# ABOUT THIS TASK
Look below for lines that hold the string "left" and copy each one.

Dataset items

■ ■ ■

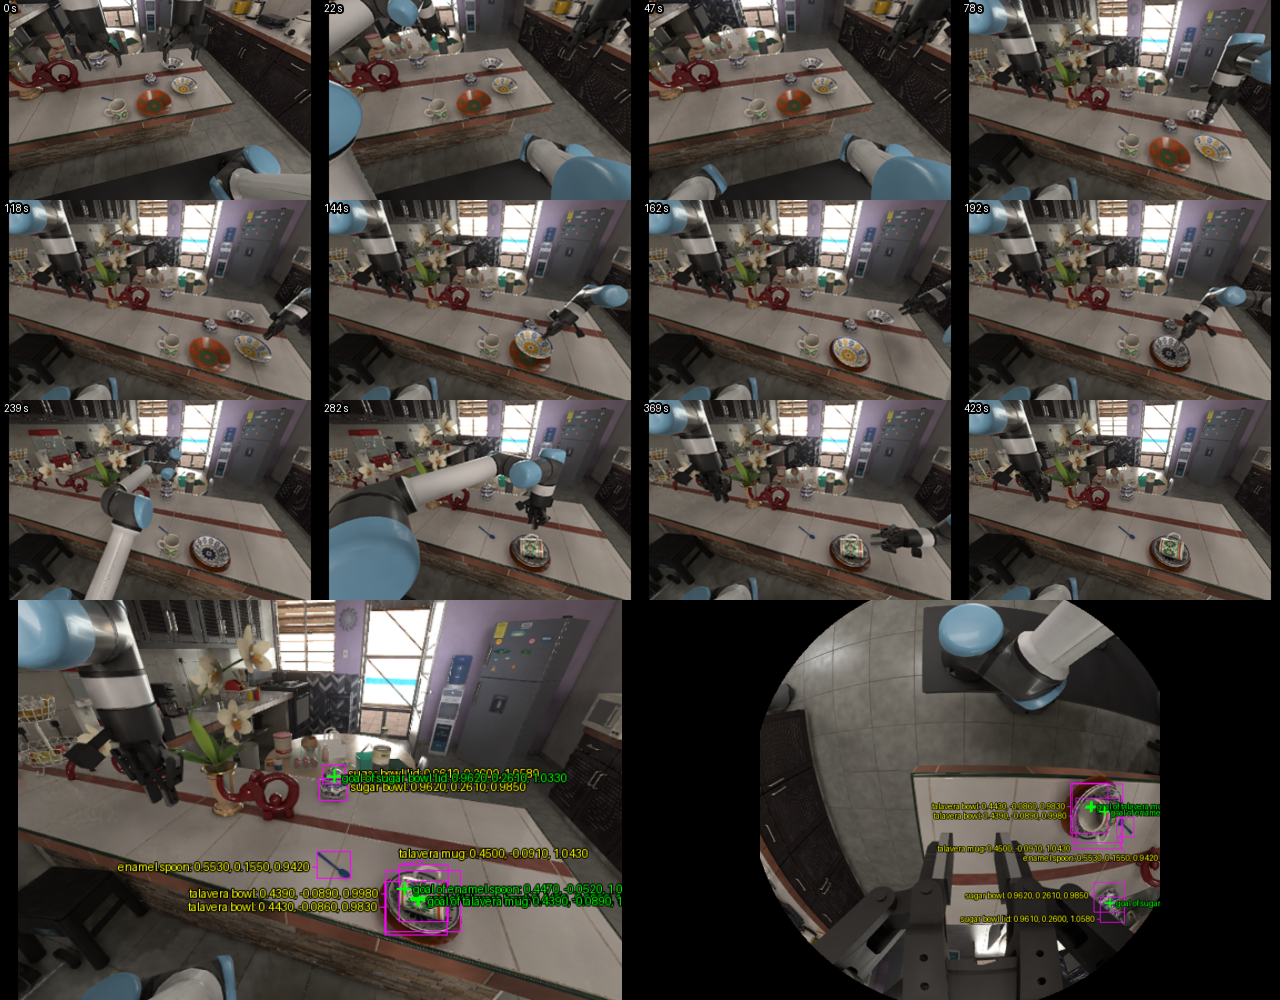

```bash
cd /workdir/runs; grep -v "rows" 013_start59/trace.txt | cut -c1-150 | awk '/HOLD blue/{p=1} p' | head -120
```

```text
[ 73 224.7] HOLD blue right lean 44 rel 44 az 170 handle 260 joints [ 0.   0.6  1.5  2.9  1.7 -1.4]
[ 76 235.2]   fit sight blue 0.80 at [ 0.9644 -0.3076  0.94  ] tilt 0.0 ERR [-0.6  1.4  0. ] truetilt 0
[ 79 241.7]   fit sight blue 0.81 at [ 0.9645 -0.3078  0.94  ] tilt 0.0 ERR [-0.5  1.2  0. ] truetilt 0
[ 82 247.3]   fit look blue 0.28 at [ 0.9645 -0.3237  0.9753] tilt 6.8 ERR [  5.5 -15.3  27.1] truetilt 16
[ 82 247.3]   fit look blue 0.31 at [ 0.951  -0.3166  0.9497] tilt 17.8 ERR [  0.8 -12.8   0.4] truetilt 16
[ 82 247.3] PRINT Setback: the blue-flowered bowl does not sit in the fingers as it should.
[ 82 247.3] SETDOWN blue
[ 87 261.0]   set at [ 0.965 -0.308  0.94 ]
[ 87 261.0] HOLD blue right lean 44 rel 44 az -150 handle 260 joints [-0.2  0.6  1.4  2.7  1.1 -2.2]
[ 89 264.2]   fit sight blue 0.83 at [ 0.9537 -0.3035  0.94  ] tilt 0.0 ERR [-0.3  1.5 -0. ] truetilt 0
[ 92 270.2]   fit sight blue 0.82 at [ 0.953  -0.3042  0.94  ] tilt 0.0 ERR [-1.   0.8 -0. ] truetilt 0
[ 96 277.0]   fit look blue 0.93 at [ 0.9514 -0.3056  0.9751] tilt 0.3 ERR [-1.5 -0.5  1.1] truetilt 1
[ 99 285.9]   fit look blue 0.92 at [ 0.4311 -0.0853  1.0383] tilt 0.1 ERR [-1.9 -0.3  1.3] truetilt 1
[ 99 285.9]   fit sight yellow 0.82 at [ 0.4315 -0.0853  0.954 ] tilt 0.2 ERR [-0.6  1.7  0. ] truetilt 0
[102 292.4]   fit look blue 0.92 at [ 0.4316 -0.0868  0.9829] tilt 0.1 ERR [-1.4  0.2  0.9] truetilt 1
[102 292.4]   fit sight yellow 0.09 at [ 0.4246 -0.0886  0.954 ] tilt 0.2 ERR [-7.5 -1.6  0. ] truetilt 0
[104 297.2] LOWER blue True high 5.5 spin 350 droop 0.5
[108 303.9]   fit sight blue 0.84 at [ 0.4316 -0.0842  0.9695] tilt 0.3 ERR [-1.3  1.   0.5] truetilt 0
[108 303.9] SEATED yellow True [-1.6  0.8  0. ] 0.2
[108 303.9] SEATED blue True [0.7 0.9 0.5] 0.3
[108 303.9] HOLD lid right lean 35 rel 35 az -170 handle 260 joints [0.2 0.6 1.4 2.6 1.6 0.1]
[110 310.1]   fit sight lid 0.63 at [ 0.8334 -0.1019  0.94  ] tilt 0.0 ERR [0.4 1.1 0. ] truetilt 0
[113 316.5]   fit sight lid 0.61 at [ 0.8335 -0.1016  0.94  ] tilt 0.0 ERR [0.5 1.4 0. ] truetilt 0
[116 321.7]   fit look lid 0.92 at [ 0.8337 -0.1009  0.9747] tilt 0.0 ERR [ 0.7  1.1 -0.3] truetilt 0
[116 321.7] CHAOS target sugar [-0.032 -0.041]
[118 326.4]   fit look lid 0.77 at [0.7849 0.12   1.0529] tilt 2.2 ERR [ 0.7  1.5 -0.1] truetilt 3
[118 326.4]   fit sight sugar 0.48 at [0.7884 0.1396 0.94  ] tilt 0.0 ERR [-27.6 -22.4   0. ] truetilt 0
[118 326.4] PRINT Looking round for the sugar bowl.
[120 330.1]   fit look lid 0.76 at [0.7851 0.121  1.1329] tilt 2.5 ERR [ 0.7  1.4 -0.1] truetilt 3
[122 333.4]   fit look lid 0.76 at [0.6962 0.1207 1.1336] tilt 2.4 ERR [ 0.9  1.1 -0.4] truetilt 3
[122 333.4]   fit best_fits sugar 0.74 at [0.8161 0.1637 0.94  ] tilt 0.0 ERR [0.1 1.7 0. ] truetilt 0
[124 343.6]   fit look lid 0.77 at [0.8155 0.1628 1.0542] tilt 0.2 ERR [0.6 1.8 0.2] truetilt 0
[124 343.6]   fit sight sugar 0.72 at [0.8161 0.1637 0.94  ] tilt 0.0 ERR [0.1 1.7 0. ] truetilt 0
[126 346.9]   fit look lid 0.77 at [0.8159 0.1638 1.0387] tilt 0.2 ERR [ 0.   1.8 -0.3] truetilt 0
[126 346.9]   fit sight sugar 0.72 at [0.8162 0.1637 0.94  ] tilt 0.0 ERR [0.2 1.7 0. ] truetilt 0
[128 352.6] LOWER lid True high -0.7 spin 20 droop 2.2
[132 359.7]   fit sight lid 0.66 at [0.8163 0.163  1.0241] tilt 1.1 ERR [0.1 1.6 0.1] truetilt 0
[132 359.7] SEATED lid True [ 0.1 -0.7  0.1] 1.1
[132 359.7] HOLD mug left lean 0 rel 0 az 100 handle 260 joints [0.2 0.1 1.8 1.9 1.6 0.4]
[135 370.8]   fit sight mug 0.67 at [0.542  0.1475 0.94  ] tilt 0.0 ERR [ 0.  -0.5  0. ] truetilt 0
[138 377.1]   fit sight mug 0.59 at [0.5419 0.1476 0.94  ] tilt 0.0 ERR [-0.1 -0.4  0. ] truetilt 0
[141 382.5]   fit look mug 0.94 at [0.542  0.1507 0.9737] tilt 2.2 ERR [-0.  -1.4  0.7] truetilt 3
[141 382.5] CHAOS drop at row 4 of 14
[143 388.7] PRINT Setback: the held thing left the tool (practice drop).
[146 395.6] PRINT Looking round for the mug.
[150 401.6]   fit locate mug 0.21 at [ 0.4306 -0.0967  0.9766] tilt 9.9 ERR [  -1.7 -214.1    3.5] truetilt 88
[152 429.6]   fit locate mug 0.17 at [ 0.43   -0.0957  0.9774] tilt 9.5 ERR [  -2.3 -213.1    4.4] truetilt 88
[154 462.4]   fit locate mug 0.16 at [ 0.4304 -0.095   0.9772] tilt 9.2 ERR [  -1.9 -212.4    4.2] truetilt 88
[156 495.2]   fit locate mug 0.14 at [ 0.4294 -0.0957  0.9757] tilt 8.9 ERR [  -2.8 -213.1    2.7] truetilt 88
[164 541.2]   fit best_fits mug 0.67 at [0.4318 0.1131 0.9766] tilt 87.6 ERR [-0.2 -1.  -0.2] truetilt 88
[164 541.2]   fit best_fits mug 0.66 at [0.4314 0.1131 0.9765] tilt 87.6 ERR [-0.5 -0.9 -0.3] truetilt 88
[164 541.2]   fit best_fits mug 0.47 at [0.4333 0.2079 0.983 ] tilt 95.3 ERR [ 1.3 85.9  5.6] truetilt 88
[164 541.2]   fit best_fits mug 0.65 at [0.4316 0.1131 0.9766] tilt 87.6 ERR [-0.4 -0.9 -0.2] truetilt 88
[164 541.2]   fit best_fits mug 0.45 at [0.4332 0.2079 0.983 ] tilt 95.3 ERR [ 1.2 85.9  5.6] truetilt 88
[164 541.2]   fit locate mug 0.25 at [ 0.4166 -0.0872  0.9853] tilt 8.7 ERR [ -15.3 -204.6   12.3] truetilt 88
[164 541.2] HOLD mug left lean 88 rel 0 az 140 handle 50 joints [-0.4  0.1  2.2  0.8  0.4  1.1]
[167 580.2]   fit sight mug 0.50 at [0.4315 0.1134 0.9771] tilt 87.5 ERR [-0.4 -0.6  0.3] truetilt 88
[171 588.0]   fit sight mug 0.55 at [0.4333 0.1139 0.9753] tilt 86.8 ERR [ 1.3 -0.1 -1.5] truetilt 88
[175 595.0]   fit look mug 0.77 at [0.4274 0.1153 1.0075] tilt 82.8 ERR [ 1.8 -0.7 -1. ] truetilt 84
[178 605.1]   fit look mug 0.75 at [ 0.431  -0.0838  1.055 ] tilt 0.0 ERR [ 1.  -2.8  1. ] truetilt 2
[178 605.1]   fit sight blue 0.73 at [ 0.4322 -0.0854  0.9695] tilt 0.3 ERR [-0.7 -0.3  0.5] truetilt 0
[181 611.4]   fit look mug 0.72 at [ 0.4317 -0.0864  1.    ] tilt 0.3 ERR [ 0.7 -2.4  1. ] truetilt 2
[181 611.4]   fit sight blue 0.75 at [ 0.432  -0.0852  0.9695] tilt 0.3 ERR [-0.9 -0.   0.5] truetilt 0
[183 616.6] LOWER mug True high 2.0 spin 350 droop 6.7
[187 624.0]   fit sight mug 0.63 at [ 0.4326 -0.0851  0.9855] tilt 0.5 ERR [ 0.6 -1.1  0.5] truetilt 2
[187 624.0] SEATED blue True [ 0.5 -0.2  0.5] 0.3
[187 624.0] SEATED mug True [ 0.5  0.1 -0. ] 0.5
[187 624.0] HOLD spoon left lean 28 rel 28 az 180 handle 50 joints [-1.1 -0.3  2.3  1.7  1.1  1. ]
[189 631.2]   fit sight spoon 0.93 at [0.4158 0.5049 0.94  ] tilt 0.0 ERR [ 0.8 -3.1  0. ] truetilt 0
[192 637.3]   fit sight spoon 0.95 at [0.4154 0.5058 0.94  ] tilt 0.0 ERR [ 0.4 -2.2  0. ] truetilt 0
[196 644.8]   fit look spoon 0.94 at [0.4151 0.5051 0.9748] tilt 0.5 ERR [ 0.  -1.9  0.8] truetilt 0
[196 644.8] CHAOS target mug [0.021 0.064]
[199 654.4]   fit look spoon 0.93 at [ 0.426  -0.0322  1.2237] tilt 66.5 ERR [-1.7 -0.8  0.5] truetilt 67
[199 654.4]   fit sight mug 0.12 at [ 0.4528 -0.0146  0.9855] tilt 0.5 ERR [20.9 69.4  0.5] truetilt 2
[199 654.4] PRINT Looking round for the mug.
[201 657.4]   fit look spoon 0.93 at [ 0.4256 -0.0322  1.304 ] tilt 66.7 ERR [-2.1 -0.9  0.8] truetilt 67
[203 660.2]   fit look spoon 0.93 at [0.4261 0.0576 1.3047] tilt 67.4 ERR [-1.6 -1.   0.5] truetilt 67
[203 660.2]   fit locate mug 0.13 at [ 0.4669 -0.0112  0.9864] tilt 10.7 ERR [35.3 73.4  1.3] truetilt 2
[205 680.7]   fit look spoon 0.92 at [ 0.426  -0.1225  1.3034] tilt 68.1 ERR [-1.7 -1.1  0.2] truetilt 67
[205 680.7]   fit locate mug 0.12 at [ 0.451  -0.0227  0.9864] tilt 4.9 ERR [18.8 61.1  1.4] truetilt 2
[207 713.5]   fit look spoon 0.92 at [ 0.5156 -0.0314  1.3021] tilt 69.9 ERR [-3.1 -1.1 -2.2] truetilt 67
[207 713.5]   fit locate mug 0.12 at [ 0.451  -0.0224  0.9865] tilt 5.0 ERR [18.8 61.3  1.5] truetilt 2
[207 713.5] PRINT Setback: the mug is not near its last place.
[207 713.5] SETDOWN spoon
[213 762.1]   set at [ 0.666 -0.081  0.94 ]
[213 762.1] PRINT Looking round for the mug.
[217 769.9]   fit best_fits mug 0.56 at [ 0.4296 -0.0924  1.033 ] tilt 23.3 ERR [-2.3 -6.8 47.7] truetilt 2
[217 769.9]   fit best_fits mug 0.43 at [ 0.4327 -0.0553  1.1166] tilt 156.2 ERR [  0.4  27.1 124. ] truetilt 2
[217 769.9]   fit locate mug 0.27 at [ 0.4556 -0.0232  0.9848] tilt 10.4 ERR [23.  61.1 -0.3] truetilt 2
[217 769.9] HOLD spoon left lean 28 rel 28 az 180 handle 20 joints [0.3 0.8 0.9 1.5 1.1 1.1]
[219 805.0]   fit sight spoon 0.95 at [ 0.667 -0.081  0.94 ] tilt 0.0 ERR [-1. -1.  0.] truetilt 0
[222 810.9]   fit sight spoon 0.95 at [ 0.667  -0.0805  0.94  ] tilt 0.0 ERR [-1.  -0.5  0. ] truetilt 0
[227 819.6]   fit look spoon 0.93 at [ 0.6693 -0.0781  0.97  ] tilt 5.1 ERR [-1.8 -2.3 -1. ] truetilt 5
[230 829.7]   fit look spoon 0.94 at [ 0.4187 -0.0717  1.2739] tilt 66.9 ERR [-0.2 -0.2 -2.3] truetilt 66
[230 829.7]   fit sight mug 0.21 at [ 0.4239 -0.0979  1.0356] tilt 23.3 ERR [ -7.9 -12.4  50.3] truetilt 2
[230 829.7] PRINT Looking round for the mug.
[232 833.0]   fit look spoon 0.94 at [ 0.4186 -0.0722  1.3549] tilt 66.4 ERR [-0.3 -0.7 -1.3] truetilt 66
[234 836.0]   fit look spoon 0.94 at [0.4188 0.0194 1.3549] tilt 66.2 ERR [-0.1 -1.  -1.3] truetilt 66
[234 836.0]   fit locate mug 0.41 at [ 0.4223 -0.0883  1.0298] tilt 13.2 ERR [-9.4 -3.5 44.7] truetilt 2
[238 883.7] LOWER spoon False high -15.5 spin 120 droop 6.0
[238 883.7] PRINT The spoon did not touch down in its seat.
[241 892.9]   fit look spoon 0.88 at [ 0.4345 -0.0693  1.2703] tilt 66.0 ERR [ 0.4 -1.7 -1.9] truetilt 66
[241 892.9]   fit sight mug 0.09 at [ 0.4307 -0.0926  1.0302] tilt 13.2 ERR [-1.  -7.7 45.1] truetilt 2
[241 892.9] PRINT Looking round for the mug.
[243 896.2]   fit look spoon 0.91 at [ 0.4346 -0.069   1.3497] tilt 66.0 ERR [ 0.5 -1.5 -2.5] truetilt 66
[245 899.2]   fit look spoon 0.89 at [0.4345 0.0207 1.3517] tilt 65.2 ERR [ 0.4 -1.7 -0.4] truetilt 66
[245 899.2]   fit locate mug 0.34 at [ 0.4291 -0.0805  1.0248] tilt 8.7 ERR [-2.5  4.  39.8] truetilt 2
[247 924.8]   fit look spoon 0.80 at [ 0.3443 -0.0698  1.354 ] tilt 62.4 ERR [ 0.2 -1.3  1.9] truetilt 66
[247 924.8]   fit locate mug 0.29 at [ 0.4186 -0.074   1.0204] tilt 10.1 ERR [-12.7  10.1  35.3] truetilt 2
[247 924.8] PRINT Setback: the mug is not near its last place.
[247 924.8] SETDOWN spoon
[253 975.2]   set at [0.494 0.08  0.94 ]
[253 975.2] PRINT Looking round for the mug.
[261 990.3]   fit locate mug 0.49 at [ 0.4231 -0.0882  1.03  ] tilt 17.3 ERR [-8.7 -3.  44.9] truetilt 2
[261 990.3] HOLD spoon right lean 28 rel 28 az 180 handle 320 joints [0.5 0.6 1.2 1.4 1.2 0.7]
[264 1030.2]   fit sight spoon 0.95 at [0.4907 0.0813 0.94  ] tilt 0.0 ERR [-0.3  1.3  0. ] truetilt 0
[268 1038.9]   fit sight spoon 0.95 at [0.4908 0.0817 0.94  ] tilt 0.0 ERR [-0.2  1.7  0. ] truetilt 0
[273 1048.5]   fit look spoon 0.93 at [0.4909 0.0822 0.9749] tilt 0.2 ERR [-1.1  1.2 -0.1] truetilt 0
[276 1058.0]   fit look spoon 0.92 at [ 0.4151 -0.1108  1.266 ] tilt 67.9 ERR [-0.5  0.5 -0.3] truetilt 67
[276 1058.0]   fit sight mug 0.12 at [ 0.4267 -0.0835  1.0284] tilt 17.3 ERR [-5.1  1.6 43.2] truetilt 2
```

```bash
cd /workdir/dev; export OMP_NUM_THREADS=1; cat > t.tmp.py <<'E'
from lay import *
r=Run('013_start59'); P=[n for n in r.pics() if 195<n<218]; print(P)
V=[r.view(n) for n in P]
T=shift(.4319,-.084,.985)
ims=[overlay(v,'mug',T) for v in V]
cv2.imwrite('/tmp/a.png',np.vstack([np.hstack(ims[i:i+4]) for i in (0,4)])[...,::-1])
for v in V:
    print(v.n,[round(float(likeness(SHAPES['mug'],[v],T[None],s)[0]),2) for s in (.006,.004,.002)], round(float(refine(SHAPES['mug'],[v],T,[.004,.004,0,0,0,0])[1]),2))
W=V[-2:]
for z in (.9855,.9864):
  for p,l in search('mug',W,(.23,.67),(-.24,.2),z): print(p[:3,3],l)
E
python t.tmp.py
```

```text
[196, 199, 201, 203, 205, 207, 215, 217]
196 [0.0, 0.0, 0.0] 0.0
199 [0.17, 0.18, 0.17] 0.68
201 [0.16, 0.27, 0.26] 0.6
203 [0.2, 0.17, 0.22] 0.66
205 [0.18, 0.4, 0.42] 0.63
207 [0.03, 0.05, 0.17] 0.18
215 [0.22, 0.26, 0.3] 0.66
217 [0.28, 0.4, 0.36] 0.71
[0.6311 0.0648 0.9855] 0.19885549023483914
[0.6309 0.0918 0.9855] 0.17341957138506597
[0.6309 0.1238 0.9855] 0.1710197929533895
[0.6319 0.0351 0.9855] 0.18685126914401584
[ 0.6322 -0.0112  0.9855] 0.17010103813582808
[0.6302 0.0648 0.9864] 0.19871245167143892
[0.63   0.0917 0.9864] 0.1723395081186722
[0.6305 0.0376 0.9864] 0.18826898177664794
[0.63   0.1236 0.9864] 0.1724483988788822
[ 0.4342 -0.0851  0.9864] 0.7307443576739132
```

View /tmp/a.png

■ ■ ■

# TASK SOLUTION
[132 359.7] HOLD mug left lean 0 rel 0 az 100 handle 260 joints [0.2 0.1 1.8 1.9 1.6 0.4]
[143 388.7] PRINT Setback: the held thing left the tool (practice drop).
[164 541.2] HOLD mug left lean 88 rel 0 az 140 handle 50 joints [-0.4  0.1  2.2  0.8  0.4  1.1]
[187 624.0] HOLD spoon left lean 28 rel 28 az 180 handle 50 joints [-1.1 -0.3  2.3  1.7  1.1  1. ]
[217 769.9] HOLD spoon left lean 28 rel 28 az 180 handle 20 joints [0.3 0.8 0.9 1.5 1.1 1.1]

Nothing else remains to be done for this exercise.